Well he had gone bankrupt. This fact is recorded by Dr Jonas Asplin of Prittlewell  who mention in his diary for that year that ‘all the oysters on the shore are destroyed and Mr Osborn(sic), a principle merchant, has failed at Leigh.’ He also mentioned that  John Osborne was not the only one suffering such a fate.


John was 52 when he lost his livelihood. He and his wife Elizabeth (nee Pinder) had had 14 children in Leigh, at least 6 of whom had died in infancy.


It is difficult to know what John did after the failure of his business as there are no further records until a newspaper report of the death of his wife, Elizabeth, in 1849 in Northfleet in Kent and then the census in 1851 when  he is to be found on his own living at 29 College, Northfleet.


So what was ‘College’?


It was Huggens College (which still exists today). The College was founded by John Huggens expressly for the purpose of housing elderly ladies and gentlemen of distressed means.

For John Huggens the ‘doors of my little charity’ opened on 29 April 1847 when the College houses which had been built in Northfleet took in his first 8 Collegians and he introduced them to one another as brothers and sisters and told them they should live together in ‘such love and harmony as will make the sunny evening of your lives go down happily to that better home we are fast travelling to’. I bet that cheered them up no end!


John Huggens' father and grandfather were corn dealers owning a vessel called ‘The Phoenix’ in which they traded round the Kent coast buying corn for the London market. So it is possible he and John Osborne were old friends.

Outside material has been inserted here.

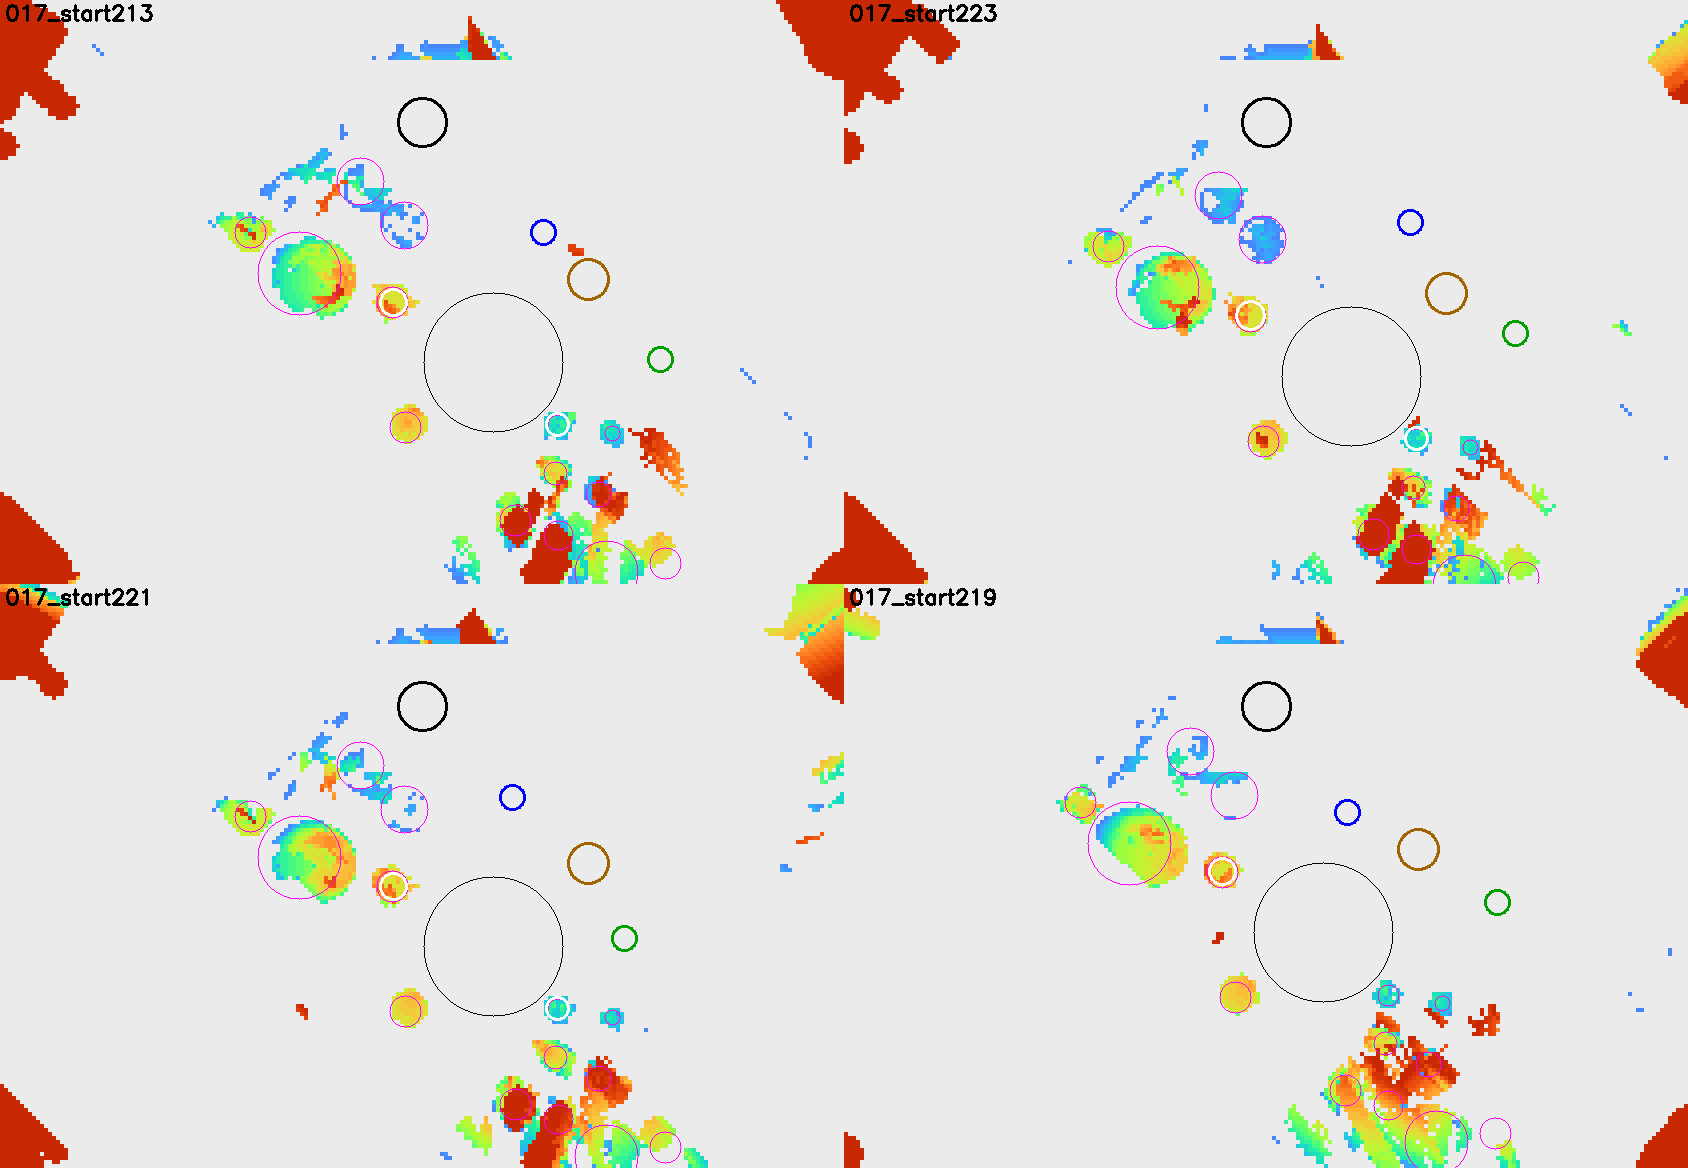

Initially Huggens intended to build some almshouses for  his old bargemen for their retirement but during his business life he came in contact with  people of all classes and he became aware of a great need among the middle and educated classes for a place for them to spend their declining years. So he decided to found a haven for aged gentlefolk  to ‘run their little bark into the smooth and tranquil waters of the summer evening of their life’ – quite a poet was John.


So it seems John Osborne after all his trials and tribulations ended his days very comfortably in Kent. He was buried in Northfleet in June 1860.